A Complex-Analytic Proof
We shall first verify that exactly one root $\zeta\in\mathbb{C}$ of $f(x):=x^5+2x+1$ satisfies $|\zeta|<1$. Let $\epsilon$ be an arbitrary real number such that $0<\epsilon<\frac{1}{4}$. Consider the open ball $B_{1-\epsilon}(0)\subseteq \mathbb{C}$ centered at $0$ with radius $1-\epsilon$. We see that, for a complex number $z$ on the boundary $\partial B_{1-\epsilon}(0)$ of $B_{1-\epsilon}(0)$,
$$|2z|=2(1-\epsilon)\text{ and }|z^5+1|\leq |z|^5+1=(1-\epsilon)^5+1\,.$$
Observe that
$$\begin{align}(1-\epsilon)^5&=1-5\epsilon+\epsilon^2(10-10\epsilon+5\epsilon^2-\epsilon^3)
\\
&< 1-5\epsilon+\epsilon^2\left(10-0+\frac{5}{4^2}-0\right)
\\
&<1-5\epsilon+11\epsilon^2\,,\end{align}$$
as $0<\epsilon<\frac14$.
That is, $3-11\epsilon>0$, and so
$$(1-\epsilon)^5<1-5\epsilon+11\epsilon^2=(1-2\epsilon)-\epsilon(3-11\epsilon)<1-2\epsilon\,.$$
Consequently,
$$|2z|>\left|z^5+1\right|$$
for $z\in\partial B_{1-\epsilon}(0)$. By Rouché's Theorem, the number of roots of $$f(z)=z^5+2z+1=(2z)+\left(z^5+1\right)$$ in $B_{1-\epsilon}(0)$ is the same as the number of roots of $2z$ in $B_{1-\epsilon}(0)$, which is $1$. Hence, $f(z)$ has exactly one root $z=\zeta$ inside $\bigcup\limits_{\epsilon\in\left(0,\frac{1}{4}\right)}\,B_{1-\epsilon}(0)=B_1(0)$.

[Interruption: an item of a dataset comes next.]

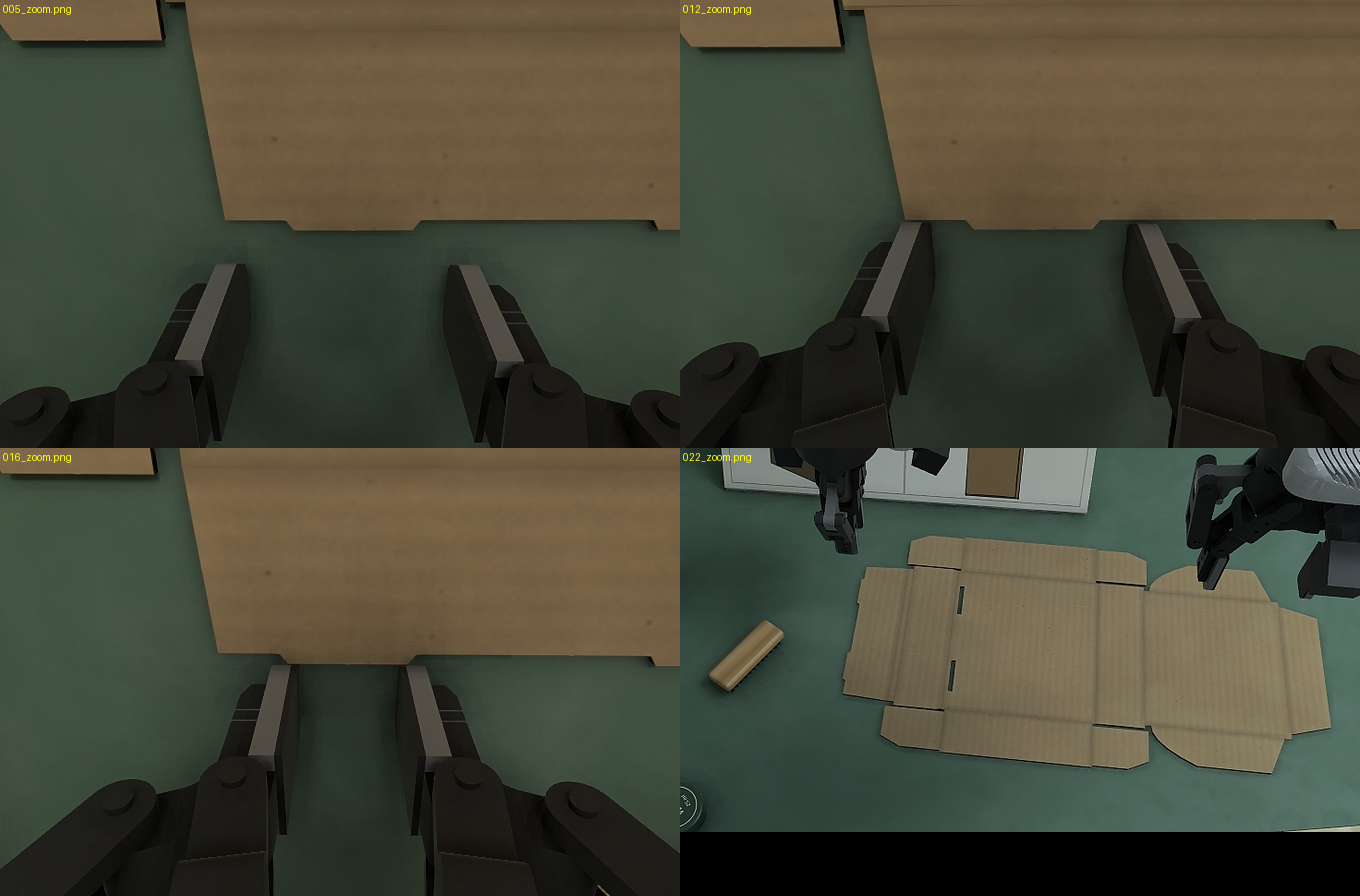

It is also easy to see that $f(x)$ has no root of modulus $1$. This is because $f(r)=0$ with $|r|=1$ implies
$$1=|r|^5=\big|r^5\big|=|-2r-1|\geq 2|-r|-|-1|=2|r|-1=2\cdot 1-1=1\,,$$
whence we have an equality. By the equality condition of the Triangle Inequality, we must have $r=-1$, but $f(-1)=-2\neq 0$. Ergo, the roots of $f(z)$ other than $z=\zeta$ have moduli larger than $1$.
Finally, if $f(x)=p(x)\,q(x)$ for some nonconstant $p(x),q(x)\in\mathbb{Z}[x]$, then we can assume without loss of generality that $p(\zeta)=0$. Ergo, all the roots of $q(x)$ must have moduli greater than $1$. That is, the constant term of $q(x)$ must be an integer $c$ with $|c|>1$. However, $c$ must divide the constant term of $f(x)$, which is $1$. This is absurd. Therefore, $f(x)$ is an irreducible polynomial over $\mathbb{Z}$ (whence also over $\mathbb{Q}$).